A multi-holed catheter (a peri-articular catheter) would be inserted into the tissue planes under direct vision in a standardized way before closing the wound and would be connected to a bacterial filter under sterile conditions. After the surgery the patient would be transferred to the post-anaesthesia care unit (PACU) and thereafter to the orthopaedic ward for further management.

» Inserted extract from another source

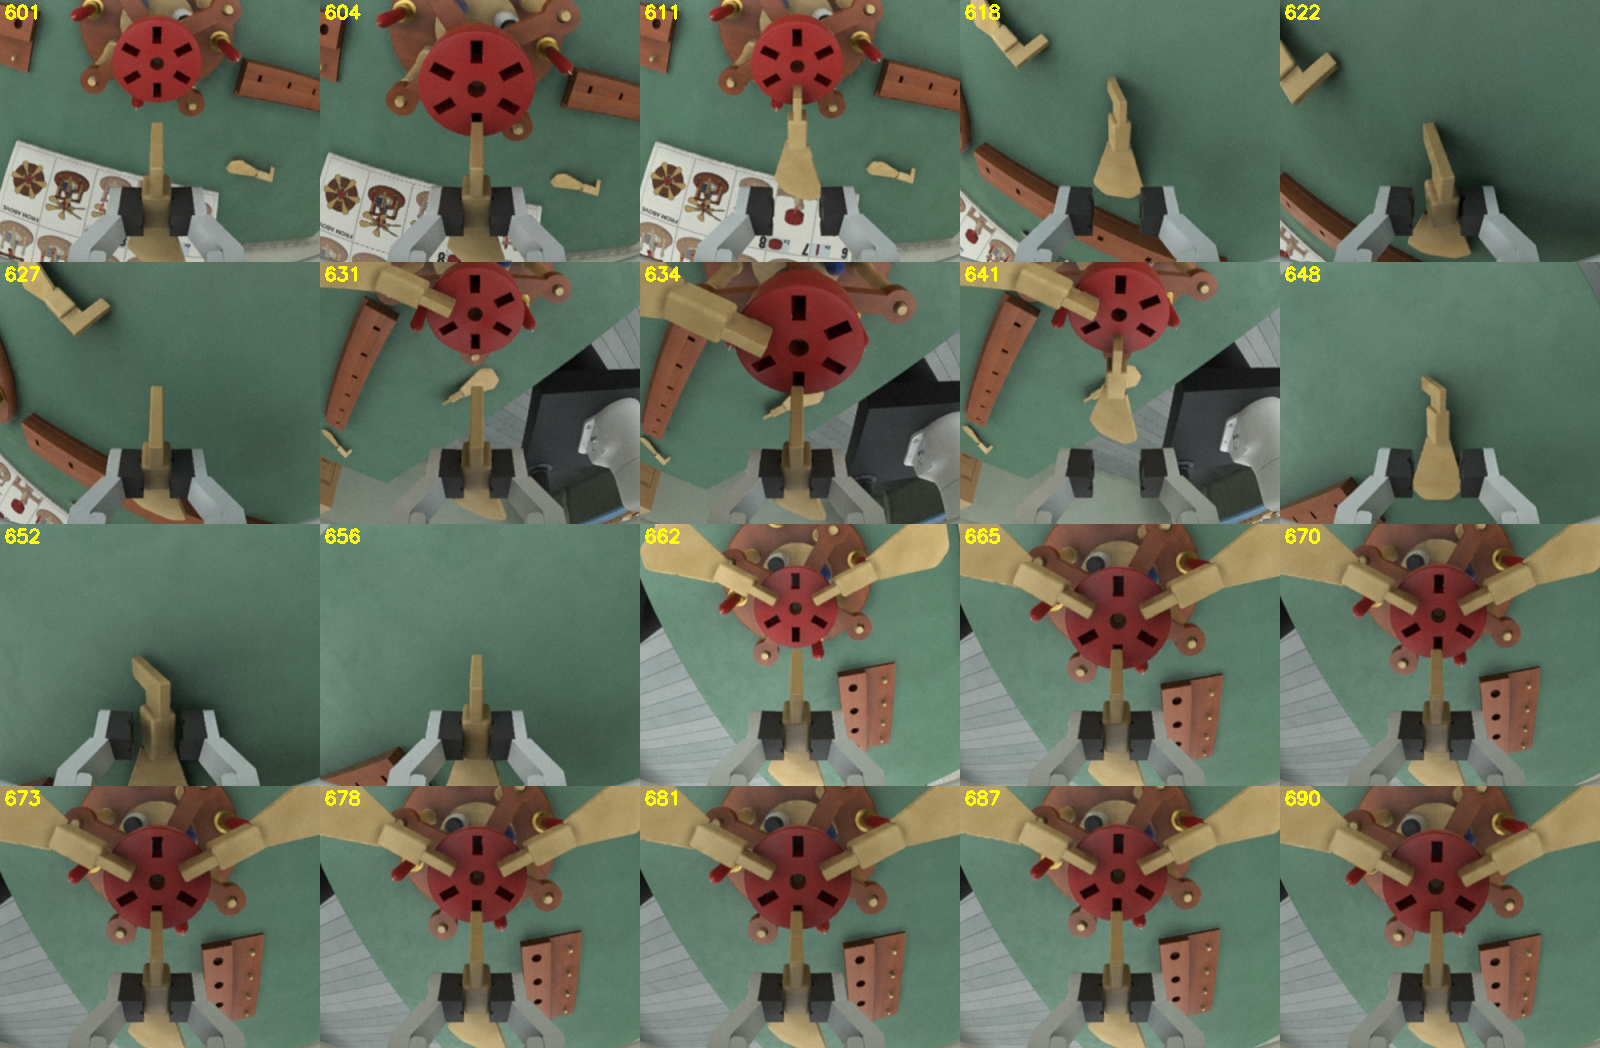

During the first post-operative day, 24 hours after surgery the following solutions will be injected peri-articularly via the multi-holed catheter by a nurse who is blinded to the injectate:
20 ml of ropivacaine (7.5 mg/ml)
1 ml ketorolac (30 mg/ml)
1 ml of epinephrine (0.1 mg/ml)
22 ml saline
Total volume of injectate will for each patient be 22 ml.
The multi-holed catheter would then be removed and the tip of the catheter sent for culture and sensitivity testing. Any evidence of fever or local or systemic infection will be recorded.
Pain Management All patients will receive 1 g paracetamol orally 4 times a day, starting on the morning of the operation.
A patient controlled analgesia (PCA) morphine pump (1 mg bolus dose, 6 min lock-out time) would be connected IV in all patients, and will serve as rescue medication in case of pain > 3 on the numeric rating scale (NRS; 0 = no pain, 10 = worst imaginable pain). The patients will be instructed on its use the day before surgery. If pain is < 4 during a 12 h period, the PCA-pump will be discontinued and tramadol 50 mg given orally up to 4 times/day as necessary as rescue medication for pain management. All patients would receive Paracetamol 1 g six-hourly as basal analgesic.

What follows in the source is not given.